The alternative assets, comprised of equity, debt, real assets and hedge funds in the private markets, achieved an 8.9% return last year; the other asset classes posted losses.

The relative value of its alternative investment was impacted as the consumer price index-linked benchmark surged amid inflation. While local equities and overseas bonds in NPS portfolio outperformed their respective benchmarks by 47 and 91 basis points last year, the overall investment returns underperformed by 0.2%.

Source: Korea Economic Daily

Construction Workers Mutual Aid Association has issued a request for proposals from global secondaries fund managers, as the fund aims to commit $25 million each to three managers.

The asset managers should each manage at least $300 million in secondaries and have at least five years of experience in the field. The deadline for proposals is May 24. Chosen managers are slated to be announced in middle of July.

Source: Construction Workers Mutual Aid Association

Korean institutional investors are expected to invest more than W1.3 trillion won ($1.4 trillion) in an infrastructure investment fund raised by European private equity firm Antin Infrastructure Partners SA.

National Pension Service (NPS), is expected to invest €500 million, followed by Korea‘s sovereign wealth fund, Korea Investment Corporation (KIC), which will invest a significant amount of money, according to unnamed sources.

Other institutional investors, such as the Korea Teachers’ Credit Union, and major insurance companies, including Kyobo Life Insurance and KB Insurance, are likely to put in funds worth a combined W50 billion to W100 billion.

The European firm’s flagship fund targets a return in the mid-10% range. Antin Infrastructure Fund V hopes to raise €10 billion euros ($11 billion).

Source: Maeil Business News Korea

MACAU

Macau’s Provident Fund Scheme for Workers in the Public Services said it will add a Chinese government bond fund, the HSBC Global Funds ICAV - China Government Local Bond Index Fund, as a new investment option to increase the flexibility for government employees to diversify investment risks.

The arrangement will be effective in June.

The new fund invests in bonds issued by China’s central government and three Chinese policy banks (China Development Bank, Export–Import Bank of China, and Agricultural Development Bank of China).

Source: Macao SAR Government

SINGAPORE

A digital infrastructure provider backed by state-owned investment firm Temasek is considering raising as much as $1 billion in a funding round before its potential initial public offering, according to people with knowledge of the matter.

ST Telemedia Global Data Centres has held talks with potential advisers on the fundraising as it’s keen to bring in strategic investors, the people said.

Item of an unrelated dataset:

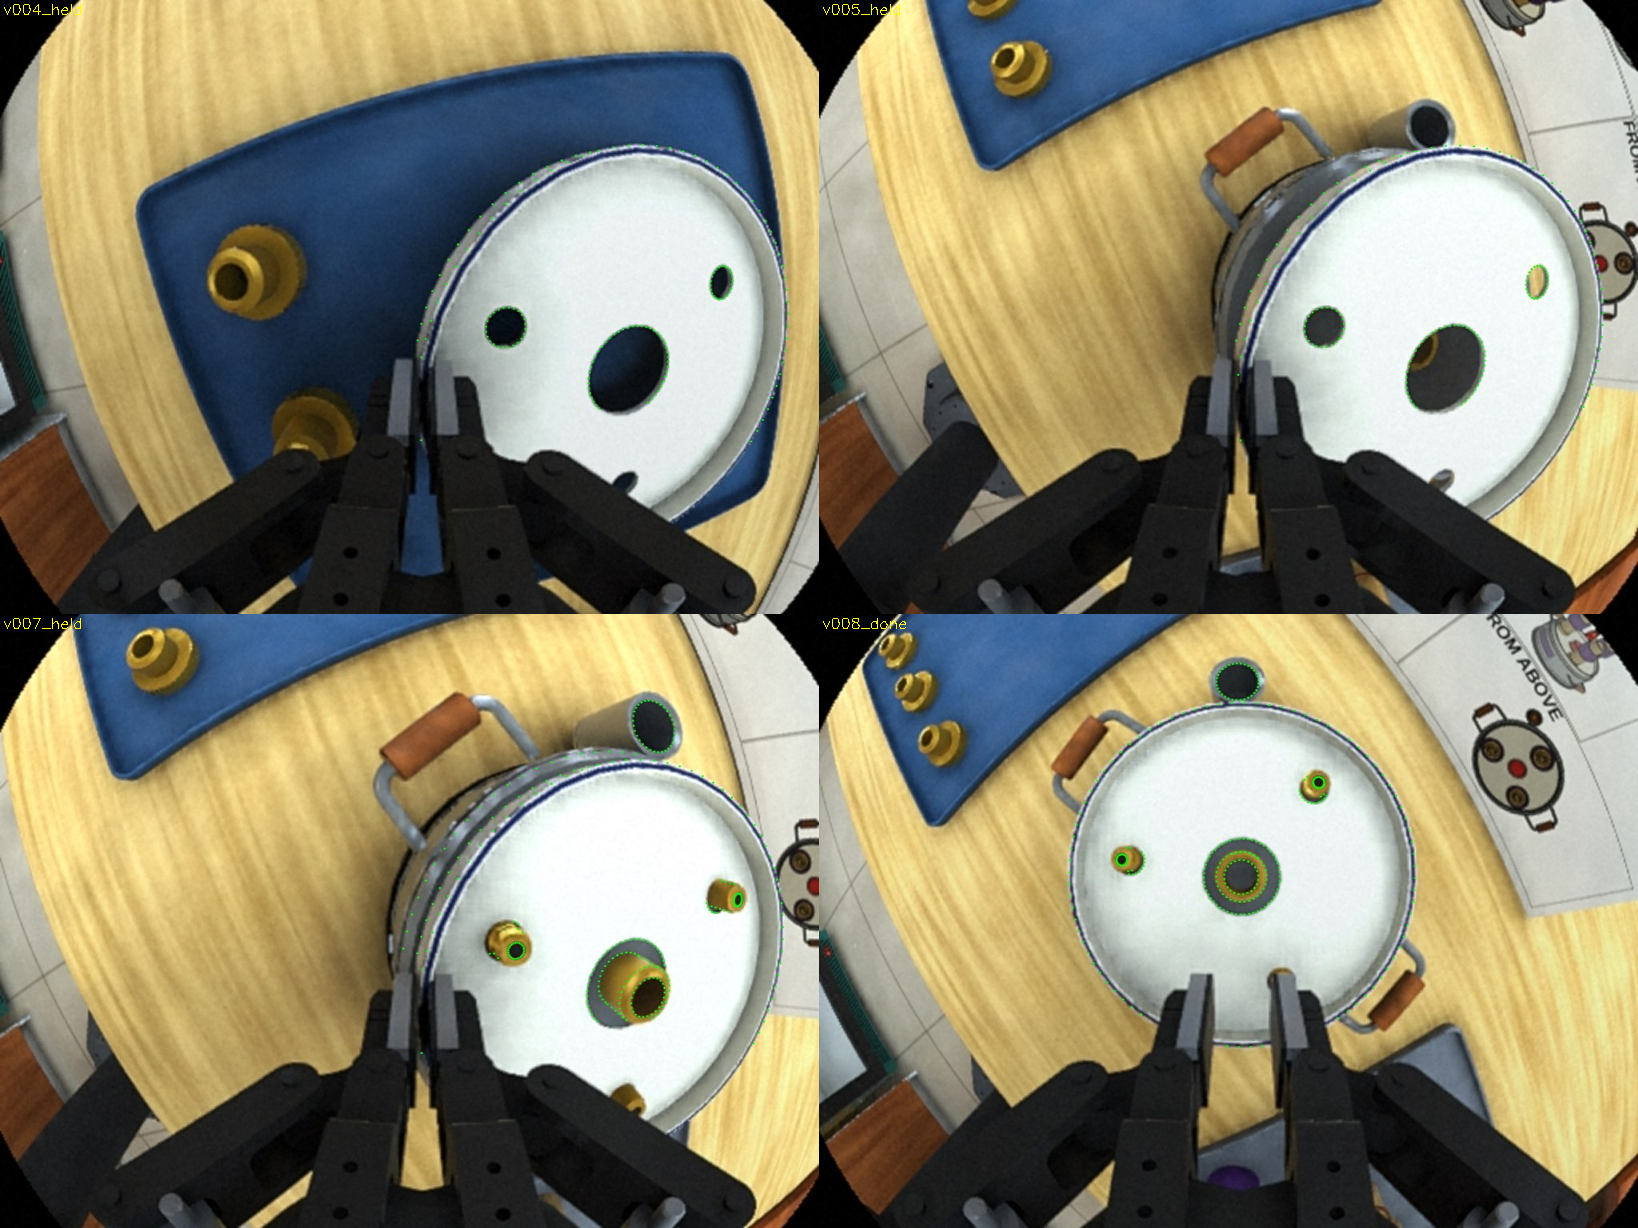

STT GDC is one of Asia’s largest data center operators, managing more than 170 facilities in Singapore, India, China, Thailand, South Korea, Indonesia, Japan, the Philippines and the UK, its website shows. Temasek fully owns Singapore Technologies Telemedia Pte, the parent of STT GDC.

Source: Bloomberg

Sovereign wealth fund GIC Pte has emerged as the frontrunner to buy a stake in Messer SE, a deal that could value the German industrial gas maker at more than $10 billion, people familiar with the matter said.

The investment firm is in talks to inject about €2 billion ($2.2 billion) into Messer in return for a 20% stake, the people said, asking not to be identified because the information is private.

While GIC is currently seen as the most likely investor, EQT AB was also shortlisted and remains interested.